Şirketin, Müşteri Karbon Ayak İzi Aracı’na dahil edilmek üzere Kapsam 3 emisyon verilerini oluşturmak için gereken yaşam döngüsü değerlendirmelerini gerçekleştirme sıkıntısı içinde olduğu anlaşılıyor. Ancak bu çalışmanın ne zaman tamamlanacağına dair henüz bir gösterge yok.

Haziran 2022’ye kadar AWS’de sürdürülebilirlik mimarisi başkan yardımcısı olarak görev yapan ve şu anda Green Software Foundation’ın Gerçek Zamanlı Bulut projesine liderlik eden Adrian Cockcroft, AWS müşterilerine Kapsam 3 verilerinin sunulmaması konusundaki düşüncelerini blogunda paylaştı.

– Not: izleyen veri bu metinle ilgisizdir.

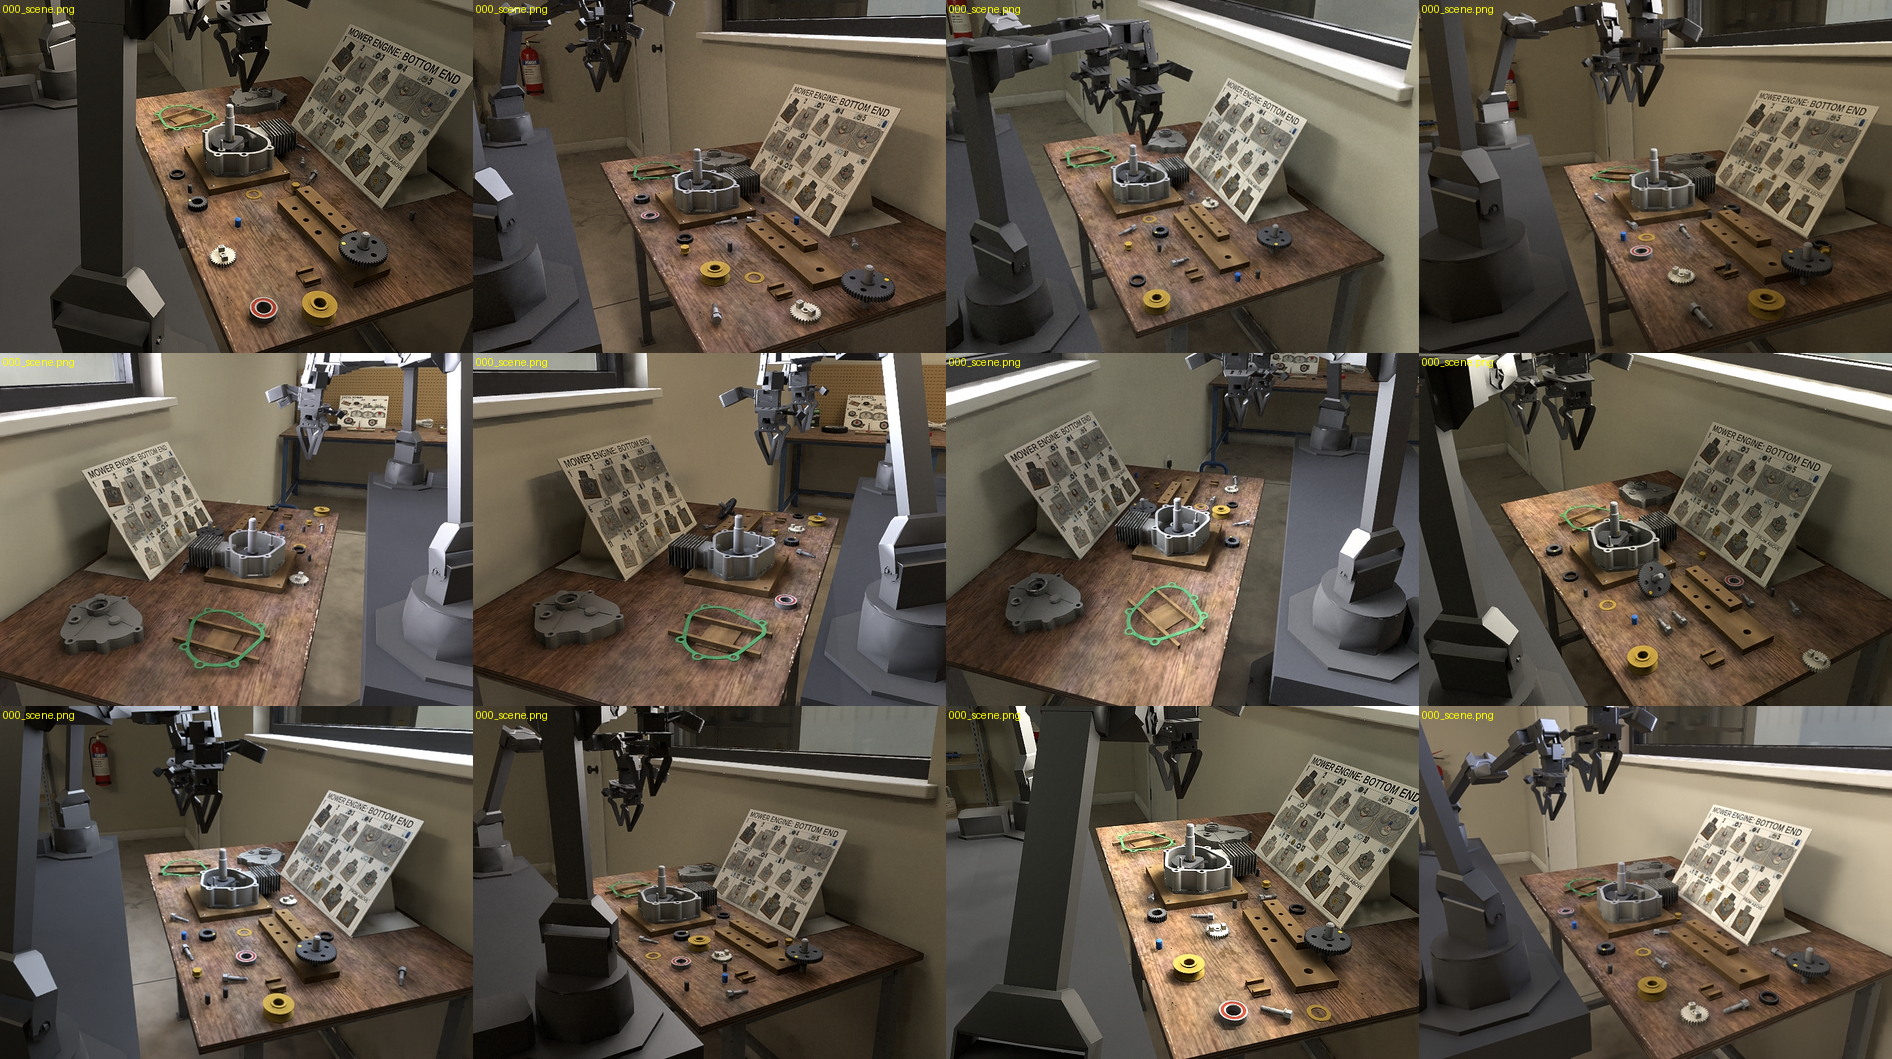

“AWS Müşteri Karbon Ayak İzi Aracı ilk yayınlandığında utanç vericiydi ve o zamandan bu yana geçen yıllarda hiçbir ilerleme kaydedilmedi,” diye yazdı. “Bana bunun üzerinde çalışan bir ekipleri olduğunu söylediler, ancak bir şey yayınlanana kadar bu çok büyük bir boşluk.

“” [Amazon Exchange Carbon Measurement Guide] kılavuz, metriklere ve şeffaflığa ihtiyaç olduğunu söylüyor ve AWS hala sıfır noktasında, şeffaflık yok ve müşterilerinin yıllardır talep ettiği metrikler konusunda hiçbir ilerleme yok.”

Computer Weekly, Amazon’dan AWS Müşteri Karbon Ayak İzi Aracı’nın ne zaman güncellenebileceği konusunda netlik istedi ancak şirket bu soruya doğrudan bir yanıt vermedi.